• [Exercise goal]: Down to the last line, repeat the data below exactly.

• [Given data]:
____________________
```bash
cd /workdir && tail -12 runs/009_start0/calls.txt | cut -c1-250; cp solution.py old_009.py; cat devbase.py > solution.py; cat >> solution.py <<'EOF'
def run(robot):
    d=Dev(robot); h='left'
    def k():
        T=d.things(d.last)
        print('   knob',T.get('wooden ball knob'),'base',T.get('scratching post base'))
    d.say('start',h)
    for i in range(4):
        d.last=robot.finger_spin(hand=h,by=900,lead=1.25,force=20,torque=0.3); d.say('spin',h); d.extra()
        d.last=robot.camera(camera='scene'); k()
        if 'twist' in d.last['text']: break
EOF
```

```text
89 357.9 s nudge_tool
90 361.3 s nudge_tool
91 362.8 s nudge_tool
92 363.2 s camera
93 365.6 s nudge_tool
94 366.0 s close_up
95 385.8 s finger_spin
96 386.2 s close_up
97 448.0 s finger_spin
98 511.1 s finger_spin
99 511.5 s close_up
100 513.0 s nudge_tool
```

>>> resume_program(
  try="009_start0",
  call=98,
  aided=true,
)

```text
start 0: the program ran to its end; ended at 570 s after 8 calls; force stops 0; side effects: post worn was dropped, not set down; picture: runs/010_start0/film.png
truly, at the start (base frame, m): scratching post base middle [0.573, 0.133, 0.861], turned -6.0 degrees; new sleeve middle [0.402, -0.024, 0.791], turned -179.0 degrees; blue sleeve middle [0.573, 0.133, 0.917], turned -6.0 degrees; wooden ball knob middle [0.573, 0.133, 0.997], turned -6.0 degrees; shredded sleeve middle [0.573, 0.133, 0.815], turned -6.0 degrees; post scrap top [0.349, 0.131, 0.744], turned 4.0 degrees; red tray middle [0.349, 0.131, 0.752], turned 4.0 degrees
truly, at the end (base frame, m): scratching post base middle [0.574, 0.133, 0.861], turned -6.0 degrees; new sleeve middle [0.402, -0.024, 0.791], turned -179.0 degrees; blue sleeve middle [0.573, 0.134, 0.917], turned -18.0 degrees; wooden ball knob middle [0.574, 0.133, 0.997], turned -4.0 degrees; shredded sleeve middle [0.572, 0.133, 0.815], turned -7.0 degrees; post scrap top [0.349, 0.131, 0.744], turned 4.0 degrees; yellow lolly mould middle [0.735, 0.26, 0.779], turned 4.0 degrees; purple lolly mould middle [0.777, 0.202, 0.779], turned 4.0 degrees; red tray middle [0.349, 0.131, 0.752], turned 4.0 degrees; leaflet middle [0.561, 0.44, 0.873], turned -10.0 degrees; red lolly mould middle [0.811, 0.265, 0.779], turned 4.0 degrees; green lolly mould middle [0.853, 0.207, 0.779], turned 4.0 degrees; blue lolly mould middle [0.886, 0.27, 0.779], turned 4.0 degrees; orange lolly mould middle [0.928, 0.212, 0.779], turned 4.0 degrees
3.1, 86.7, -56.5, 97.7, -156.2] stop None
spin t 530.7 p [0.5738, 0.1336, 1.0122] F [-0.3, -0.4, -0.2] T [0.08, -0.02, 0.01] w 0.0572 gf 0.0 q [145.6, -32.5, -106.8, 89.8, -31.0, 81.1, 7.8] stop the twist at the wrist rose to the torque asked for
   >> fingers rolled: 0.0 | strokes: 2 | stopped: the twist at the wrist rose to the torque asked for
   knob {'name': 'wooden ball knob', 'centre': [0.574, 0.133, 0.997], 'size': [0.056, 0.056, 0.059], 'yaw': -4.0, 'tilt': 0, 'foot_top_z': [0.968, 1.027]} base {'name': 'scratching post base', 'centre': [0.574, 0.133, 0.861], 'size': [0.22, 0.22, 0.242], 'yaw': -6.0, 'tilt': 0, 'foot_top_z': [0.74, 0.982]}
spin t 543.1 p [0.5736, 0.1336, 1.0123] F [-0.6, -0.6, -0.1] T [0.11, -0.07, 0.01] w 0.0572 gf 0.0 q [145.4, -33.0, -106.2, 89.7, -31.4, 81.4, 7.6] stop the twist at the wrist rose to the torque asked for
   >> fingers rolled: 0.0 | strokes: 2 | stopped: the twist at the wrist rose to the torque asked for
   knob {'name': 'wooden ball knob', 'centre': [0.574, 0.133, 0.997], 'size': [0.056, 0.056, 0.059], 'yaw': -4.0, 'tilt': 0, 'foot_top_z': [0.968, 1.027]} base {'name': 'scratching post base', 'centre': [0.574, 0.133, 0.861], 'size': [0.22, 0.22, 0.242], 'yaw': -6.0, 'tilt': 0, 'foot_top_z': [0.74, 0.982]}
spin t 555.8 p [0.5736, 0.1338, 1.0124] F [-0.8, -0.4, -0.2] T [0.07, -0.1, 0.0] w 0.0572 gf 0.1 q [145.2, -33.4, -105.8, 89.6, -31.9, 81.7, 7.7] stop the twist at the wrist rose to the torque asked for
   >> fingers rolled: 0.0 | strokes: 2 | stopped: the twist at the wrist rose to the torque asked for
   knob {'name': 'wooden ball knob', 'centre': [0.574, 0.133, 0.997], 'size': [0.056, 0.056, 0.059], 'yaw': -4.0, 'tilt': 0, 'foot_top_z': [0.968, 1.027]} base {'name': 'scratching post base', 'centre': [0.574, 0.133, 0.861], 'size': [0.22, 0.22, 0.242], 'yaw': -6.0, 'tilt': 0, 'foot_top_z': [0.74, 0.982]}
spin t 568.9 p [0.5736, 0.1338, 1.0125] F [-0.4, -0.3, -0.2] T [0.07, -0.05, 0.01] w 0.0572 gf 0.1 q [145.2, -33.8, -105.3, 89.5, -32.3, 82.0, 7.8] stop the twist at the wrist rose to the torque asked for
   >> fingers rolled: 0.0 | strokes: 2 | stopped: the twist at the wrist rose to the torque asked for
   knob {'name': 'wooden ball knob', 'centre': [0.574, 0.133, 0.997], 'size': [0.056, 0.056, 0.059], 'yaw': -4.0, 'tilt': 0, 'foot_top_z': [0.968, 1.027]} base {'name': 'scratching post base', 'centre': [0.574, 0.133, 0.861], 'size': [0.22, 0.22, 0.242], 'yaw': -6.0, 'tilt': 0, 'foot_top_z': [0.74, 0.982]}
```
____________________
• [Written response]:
```bash
cd /workdir && tail -12 runs/009_start0/calls.txt | cut -c1-250; cp solution.py old_009.py; cat devbase.py > solution.py; cat >> solution.py <<'EOF'
def run(robot):
    d=Dev(robot); h='left'
    def k():
        T=d.things(d.last)
        print('   knob',T.get('wooden ball knob'),'base',T.get('scratching post base'))
    d.say('start',h)
    for i in range(4):
        d.last=robot.finger_spin(hand=h,by=900,lead=1.25,force=20,torque=0.3); d.say('spin',h); d.extra()
        d.last=robot.camera(camera='scene'); k()
        if 'twist' in d.last['text']: break
EOF
```

```text
89 357.9 s nudge_tool
90 361.3 s nudge_tool
91 362.8 s nudge_tool
92 363.2 s camera
93 365.6 s nudge_tool
94 366.0 s close_up
95 385.8 s finger_spin
96 386.2 s close_up
97 448.0 s finger_spin
98 511.1 s finger_spin
99 511.5 s close_up
100 513.0 s nudge_tool
```

>>> resume_program(
  try="009_start0",
  call=98,
  aided=true,
)

```text
start 0: the program ran to its end; ended at 570 s after 8 calls; force stops 0; side effects: post worn was dropped, not set down; picture: runs/010_start0/film.png
truly, at the start (base frame, m): scratching post base middle [0.573, 0.133, 0.861], turned -6.0 degrees; new sleeve middle [0.402, -0.024, 0.791], turned -179.0 degrees; blue sleeve middle [0.573, 0.133, 0.917], turned -6.0 degrees; wooden ball knob middle [0.573, 0.133, 0.997], turned -6.0 degrees; shredded sleeve middle [0.573, 0.133, 0.815], turned -6.0 degrees; post scrap top [0.349, 0.131, 0.744], turned 4.0 degrees; red tray middle [0.349, 0.131, 0.752], turned 4.0 degrees
truly, at the end (base frame, m): scratching post base middle [0.574, 0.133, 0.861], turned -6.0 degrees; new sleeve middle [0.402, -0.024, 0.791], turned -179.0 degrees; blue sleeve middle [0.573, 0.134, 0.917], turned -18.0 degrees; wooden ball knob middle [0.574, 0.133, 0.997], turned -4.0 degrees; shredded sleeve middle [0.572, 0.133, 0.815], turned -7.0 degrees; post scrap top [0.349, 0.131, 0.744], turned 4.0 degrees; yellow lolly mould middle [0.735, 0.26, 0.779], turned 4.0 degrees; purple lolly mould middle [0.777, 0.202, 0.779], turned 4.0 degrees; red tray middle [0.349, 0.131, 0.752], turned 4.0 degrees; leaflet middle [0.561, 0.44, 0.873], turned -10.0 degrees; red lolly mould middle [0.811, 0.265, 0.779], turned 4.0 degrees; green lolly mould middle [0.853, 0.207, 0.779], turned 4.0 degrees; blue lolly mould middle [0.886, 0.27, 0.779], turned 4.0 degrees; orange lolly mould middle [0.928, 0.212, 0.779], turned 4.0 degrees
3.1, 86.7, -56.5, 97.7, -156.2] stop None
spin t 530.7 p [0.5738, 0.1336, 1.0122] F [-0.3, -0.4, -0.2] T [0.08, -0.02, 0.01] w 0.0572 gf 0.0 q [145.6, -32.5, -106.8, 89.8, -31.0, 81.1, 7.8] stop the twist at the wrist rose to the torque asked for
   >> fingers rolled: 0.0 | strokes: 2 | stopped: the twist at the wrist rose to the torque asked for
   knob {'name': 'wooden ball knob', 'centre': [0.574, 0.133, 0.997], 'size': [0.056, 0.056, 0.059], 'yaw': -4.0, 'tilt': 0, 'foot_top_z': [0.968, 1.027]} base {'name': 'scratching post base', 'centre': [0.574, 0.133, 0.861], 'size': [0.22, 0.22, 0.242], 'yaw': -6.0, 'tilt': 0, 'foot_top_z': [0.74, 0.982]}
spin t 543.1 p [0.5736, 0.1336, 1.0123] F [-0.6, -0.6, -0.1] T [0.11, -0.07, 0.01] w 0.0572 gf 0.0 q [145.4, -33.0, -106.2, 89.7, -31.4, 81.4, 7.6] stop the twist at the wrist rose to the torque asked for
   >> fingers rolled: 0.0 | strokes: 2 | stopped: the twist at the wrist rose to the torque asked for
   knob {'name': 'wooden ball knob', 'centre': [0.574, 0.133, 0.997], 'size': [0.056, 0.056, 0.059], 'yaw': -4.0, 'tilt': 0, 'foot_top_z': [0.968, 1.027]} base {'name': 'scratching post base', 'centre': [0.574, 0.133, 0.861], 'size': [0.22, 0.22, 0.242], 'yaw': -6.0, 'tilt': 0, 'foot_top_z': [0.74, 0.982]}
spin t 555.8 p [0.5736, 0.1338, 1.0124] F [-0.8, -0.4, -0.2] T [0.07, -0.1, 0.0] w 0.0572 gf 0.1 q [145.2, -33.4, -105.8, 89.6, -31.9, 81.7, 7.7] stop the twist at the wrist rose to the torque asked for
   >> fingers rolled: 0.0 | strokes: 2 | stopped: the twist at the wrist rose to the torque asked for
   knob {'name': 'wooden ball knob', 'centre': [0.574, 0.133, 0.997], 'size': [0.056, 0.056, 0.059], 'yaw': -4.0, 'tilt': 0, 'foot_top_z': [0.968, 1.027]} base {'name': 'scratching post base', 'centre': [0.574, 0.133, 0.861], 'size': [0.22, 0.22, 0.242], 'yaw': -6.0, 'tilt': 0, 'foot_top_z': [0.74, 0.982]}
spin t 568.9 p [0.5736, 0.1338, 1.0125] F [-0.4, -0.3, -0.2] T [0.07, -0.05, 0.01] w 0.0572 gf 0.1 q [145.2, -33.8, -105.3, 89.5, -32.3, 82.0, 7.8] stop the twist at the wrist rose to the torque asked for
   >> fingers rolled: 0.0 | strokes: 2 | stopped: the twist at the wrist rose to the torque asked for
   knob {'name': 'wooden ball knob', 'centre': [0.574, 0.133, 0.997], 'size': [0.056, 0.056, 0.059], 'yaw': -4.0, 'tilt': 0, 'foot_top_z': [0.968, 1.027]} base {'name': 'scratching post base', 'centre': [0.574, 0.133, 0.861], 'size': [0.22, 0.22, 0.242], 'yaw': -6.0, 'tilt': 0, 'foot_top_z': [0.74, 0.982]}
```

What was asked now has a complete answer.